That play you see above has to be the Yankees defensive play of the year, no? It’s either that or one of Brett Gardner’s catches against Daniel Murphy and the Mets. Give it up to Chris Stewart, that was both a great play and a huge play at that point of the game. Instead of having Dustin Pedroia and David Ortiz bat as the tying run in the eighth, the inning was over. Huge props for that.
Oh, by the way, the Yankees got a much-needed 5-2 win on Saturday afternoon. No disrespect to Stewart, but that’s the bigger story of the day. Let’s recap the victory:
- HIROKstar: It was a day that ended in y, which means Hiroki Kuroda gave his club (at least) seven innings of (no more than) two-run ball. It’s the tenth time he’s done that in 20 starts this year. Kuroda limited the best offense in baseball to those two runs on five hits, one hit batsman, and one walk in those seven innings, and the two runs didn’t score until his final inning of work. What more can you say? Kuroda was outstanding yet again.
- Scratch: Five runs qualifies as a great day for this offense, but for a while it looked their fifth inning run on Gardner’s two-out hit would have to last. They broke things open with a three-run seventh thanks to run-scoring singles from Luis Cruz, Robinson Cano, and Lyle Overbay. The Cano and Overbay hits came with two outs. Cano plated a fifth run in the eighth with a sac fly. The Yankees didn’t draw a single walk, but they strung together 12 hits (eight singles, four doubles) and got some big two-out knocks. Bravo.
- The Three-Hit Club: Nine of those dozen hits came from three players — Gardner, Overbay, and Eduardo Nunez had three apiece. Overbay and Nunez had two doubles apiece. It’s the third time New York has had three players record at least three hits in a game this year and the first time in April. They only did it twice last year, believe it or not.
- Leftovers: David Robertson and Mariano Rivera closed things out in the eighth and ninth, though Robertson needed some help from Stewart’s great play … Cano, Cruz, and Vernon Wells had the club’s other hits … Cruz scored three runs … Wells threw Daniel Nava out at the plate in the first inning, though Nava slipped coming around third and that surely helped … New York had runners on base in every inning but the third and eighth.
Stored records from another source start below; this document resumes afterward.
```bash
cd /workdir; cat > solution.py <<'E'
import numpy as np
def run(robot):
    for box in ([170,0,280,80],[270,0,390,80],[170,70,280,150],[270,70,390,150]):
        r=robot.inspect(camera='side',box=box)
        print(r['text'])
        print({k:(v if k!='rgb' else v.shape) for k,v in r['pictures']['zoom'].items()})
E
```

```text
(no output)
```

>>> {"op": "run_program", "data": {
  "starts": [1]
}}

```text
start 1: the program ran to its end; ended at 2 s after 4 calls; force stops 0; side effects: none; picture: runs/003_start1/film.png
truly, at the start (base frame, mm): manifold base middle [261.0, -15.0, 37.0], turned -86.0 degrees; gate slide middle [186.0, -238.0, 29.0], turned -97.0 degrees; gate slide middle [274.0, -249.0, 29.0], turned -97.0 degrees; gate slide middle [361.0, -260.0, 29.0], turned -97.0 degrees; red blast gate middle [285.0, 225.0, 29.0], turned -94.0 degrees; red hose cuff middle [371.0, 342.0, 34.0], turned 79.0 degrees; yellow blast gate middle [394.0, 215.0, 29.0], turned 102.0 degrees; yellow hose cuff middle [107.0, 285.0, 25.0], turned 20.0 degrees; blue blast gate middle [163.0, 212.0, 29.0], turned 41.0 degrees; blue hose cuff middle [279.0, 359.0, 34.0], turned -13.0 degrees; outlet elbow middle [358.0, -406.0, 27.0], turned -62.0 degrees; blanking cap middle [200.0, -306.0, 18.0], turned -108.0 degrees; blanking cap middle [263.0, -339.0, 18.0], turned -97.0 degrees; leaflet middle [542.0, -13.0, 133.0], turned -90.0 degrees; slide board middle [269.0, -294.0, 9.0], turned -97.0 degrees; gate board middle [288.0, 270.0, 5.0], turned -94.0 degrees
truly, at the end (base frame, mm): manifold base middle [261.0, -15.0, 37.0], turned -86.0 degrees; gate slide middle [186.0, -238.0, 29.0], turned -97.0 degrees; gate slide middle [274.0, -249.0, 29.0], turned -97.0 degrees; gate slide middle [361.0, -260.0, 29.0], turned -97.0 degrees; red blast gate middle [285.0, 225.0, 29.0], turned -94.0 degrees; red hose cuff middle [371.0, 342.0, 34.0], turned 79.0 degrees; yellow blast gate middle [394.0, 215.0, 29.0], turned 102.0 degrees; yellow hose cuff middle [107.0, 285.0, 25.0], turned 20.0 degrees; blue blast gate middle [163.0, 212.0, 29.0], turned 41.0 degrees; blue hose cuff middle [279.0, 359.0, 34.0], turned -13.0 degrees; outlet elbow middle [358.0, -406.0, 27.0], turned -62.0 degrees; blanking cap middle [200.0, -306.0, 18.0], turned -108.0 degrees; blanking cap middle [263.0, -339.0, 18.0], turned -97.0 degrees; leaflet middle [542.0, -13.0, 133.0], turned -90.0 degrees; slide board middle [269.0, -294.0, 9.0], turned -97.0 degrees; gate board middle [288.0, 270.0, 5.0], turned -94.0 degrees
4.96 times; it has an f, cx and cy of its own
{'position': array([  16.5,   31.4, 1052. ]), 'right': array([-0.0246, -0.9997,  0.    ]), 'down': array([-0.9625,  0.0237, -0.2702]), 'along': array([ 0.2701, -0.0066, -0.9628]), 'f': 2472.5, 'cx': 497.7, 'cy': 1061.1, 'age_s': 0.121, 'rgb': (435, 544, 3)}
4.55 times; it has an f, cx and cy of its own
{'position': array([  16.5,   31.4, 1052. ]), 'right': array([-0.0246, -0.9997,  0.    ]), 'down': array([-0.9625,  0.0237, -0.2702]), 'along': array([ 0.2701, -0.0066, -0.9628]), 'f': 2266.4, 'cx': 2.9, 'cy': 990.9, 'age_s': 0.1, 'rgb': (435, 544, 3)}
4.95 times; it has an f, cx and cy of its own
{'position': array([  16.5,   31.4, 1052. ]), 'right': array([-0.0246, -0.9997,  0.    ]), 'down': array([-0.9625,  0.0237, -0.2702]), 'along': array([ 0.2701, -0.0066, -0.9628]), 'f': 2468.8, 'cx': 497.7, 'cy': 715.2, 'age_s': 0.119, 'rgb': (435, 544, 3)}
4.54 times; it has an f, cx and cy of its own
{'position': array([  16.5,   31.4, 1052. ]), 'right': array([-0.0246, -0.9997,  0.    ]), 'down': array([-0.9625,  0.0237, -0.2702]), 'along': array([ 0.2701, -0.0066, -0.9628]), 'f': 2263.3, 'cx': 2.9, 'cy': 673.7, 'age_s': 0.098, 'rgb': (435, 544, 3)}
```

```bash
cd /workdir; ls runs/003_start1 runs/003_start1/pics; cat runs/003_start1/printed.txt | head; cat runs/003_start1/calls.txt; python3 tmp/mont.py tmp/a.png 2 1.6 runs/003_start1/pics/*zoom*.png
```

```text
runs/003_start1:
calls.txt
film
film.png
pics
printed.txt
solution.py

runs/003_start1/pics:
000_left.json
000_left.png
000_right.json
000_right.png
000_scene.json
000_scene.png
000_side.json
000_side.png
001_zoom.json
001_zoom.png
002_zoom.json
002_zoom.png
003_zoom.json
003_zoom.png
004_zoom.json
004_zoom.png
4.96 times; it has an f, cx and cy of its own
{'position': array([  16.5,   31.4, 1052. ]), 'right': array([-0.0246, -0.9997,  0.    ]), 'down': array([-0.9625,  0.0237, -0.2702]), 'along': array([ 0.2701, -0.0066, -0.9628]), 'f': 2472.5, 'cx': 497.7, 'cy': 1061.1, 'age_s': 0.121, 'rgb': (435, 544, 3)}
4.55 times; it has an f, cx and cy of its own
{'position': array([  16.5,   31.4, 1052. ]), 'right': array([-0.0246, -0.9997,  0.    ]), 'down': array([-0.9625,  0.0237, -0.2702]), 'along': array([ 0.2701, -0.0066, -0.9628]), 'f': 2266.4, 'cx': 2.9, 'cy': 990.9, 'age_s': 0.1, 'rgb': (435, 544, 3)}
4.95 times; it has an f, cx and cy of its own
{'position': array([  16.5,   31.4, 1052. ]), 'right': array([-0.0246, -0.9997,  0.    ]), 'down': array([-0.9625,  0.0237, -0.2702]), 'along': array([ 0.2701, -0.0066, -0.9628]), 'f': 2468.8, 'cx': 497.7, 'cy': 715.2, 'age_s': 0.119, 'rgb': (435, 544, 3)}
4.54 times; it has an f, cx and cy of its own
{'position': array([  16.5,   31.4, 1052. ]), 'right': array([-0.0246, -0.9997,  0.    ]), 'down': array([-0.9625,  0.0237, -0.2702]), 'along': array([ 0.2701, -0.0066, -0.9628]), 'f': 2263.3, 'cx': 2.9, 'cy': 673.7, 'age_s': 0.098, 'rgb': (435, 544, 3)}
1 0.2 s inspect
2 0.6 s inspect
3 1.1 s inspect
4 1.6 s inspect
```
MLB.com has the box score and video highlights, FanGraphs the WPA graph, and ESPN the updated standings. The Rays won and the Orioles are destroying the Rangers, so the Yankees are five back in the division and will be two back of the wildcard in the loss column. Jon Lester had his start pushed back due to general “wear and tear,” so it’ll be Ryan Dempster against CC Sabathia in the rubber match on Sunday night.